Beth Forrest, a graduate of Boston University’s history department, has dedicated her research to food. As a food historian, she has joined the ranks of food education, first at Boston University, where she taught a research methodologies course for the Food Studies Program. Understanding the impact of food history and gastronomy in the lives of culinarians, she has since begun teaching gastronomy at the renowned Culinary Institute of America. Her experience working in restaurants throughout her life allows her to demonstrate that combination of the practical and theoretical within the foodservice and food studies field.

Working with the foodservice industry

Large food companies rely on food scientists and engineers to create new products, but it is the marketing people who sell the product to the world of consumers. Gastronomy can include more than just a liberal arts perspective to food. Within the area of the business of food, as well as a sociological and anthropological approach of the study of people and their consumer behaviors, we are able to study trends and behavioral patterns.

Profile

Kara Nielsen, a graduate of the Boston University Gastronomy Program, has taken this direction and joined her degree in gastronomy with her prior culinary and management experience to the Center for Culinary Development, where she is a trendologist. The center develops products within the foodservice industry and relies on Nielsen’s experience to discover the trends within the areas and study the community’s consumer behaviors. What do people want to eat? What are they buying? What products are needed within the market to satisfy these needs? What will consumers want next? And years from now? These are some of the questions they seek to answer.

Most large food companies continue to innovate products to compete with other companies and maintain consumer loyalty. Food studies professionals who understand business, consumer behavior, and food, can be the perfect candidates for such a company. Understanding what people want to eat, and how to make a product with a competitive advantage over those already in the market that may be comparable, is important for the survival of a food company wanting to keep up in the highly competitive consumer packaged goods and foodservice markets.

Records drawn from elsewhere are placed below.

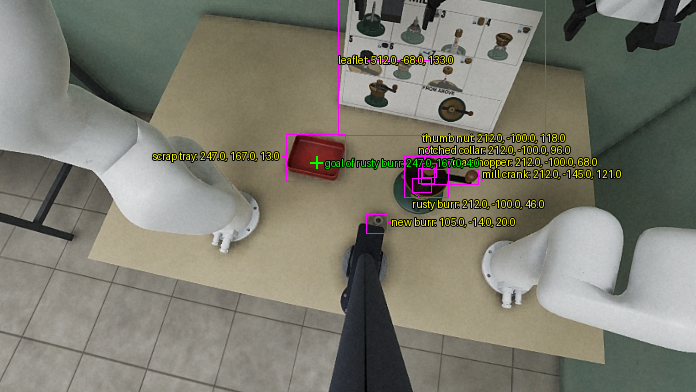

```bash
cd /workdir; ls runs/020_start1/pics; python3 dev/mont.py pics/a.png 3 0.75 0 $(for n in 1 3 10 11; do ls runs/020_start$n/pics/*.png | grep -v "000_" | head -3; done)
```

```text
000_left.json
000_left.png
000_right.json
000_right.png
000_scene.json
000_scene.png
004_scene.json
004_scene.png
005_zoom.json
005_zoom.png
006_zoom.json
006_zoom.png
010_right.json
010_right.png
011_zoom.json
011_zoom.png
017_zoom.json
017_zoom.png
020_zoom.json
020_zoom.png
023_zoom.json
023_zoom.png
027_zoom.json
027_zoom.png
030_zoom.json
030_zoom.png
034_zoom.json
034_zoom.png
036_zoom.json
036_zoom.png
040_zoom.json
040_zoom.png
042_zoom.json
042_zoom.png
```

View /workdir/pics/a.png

Food corporations with research and development departments rely on people with research skills for market research, sensory and consumer analysis, and trend reports, to name a few. In addition, foodservice operations experience an ongoing struggle to stay in front of consumer needs—creating culturally relevant menus, communicating sustainability philosophies, introducing cultural foods to a new market, and projecting future trends and demands are all opportunities for the food scholar working with industry.

Improving upon a business sometimes is done best from the outside. Business consultants exist within every field, including foodservice. In order to consult for a business, a person must be equipped with practical and theoretical knowledge. Within foodservice, there are numerous areas of consulting: Restaurants, food companies, and universities are a few.

Consulting for restaurants can include creating a concept (menu, décor, service style, theme), writing a business plan, finding investors, and doing market research. All of these would require knowledge easily acquired within a food studies program. Food studies graduates who have taken a business approach or have industry experience can consult on the financial health of a company and how to improve it. This can be both a for-profit or non-profit food production or foodservice operation. Having a higher education and understanding social aspects of food make great grant writers, food journalists, and promoters.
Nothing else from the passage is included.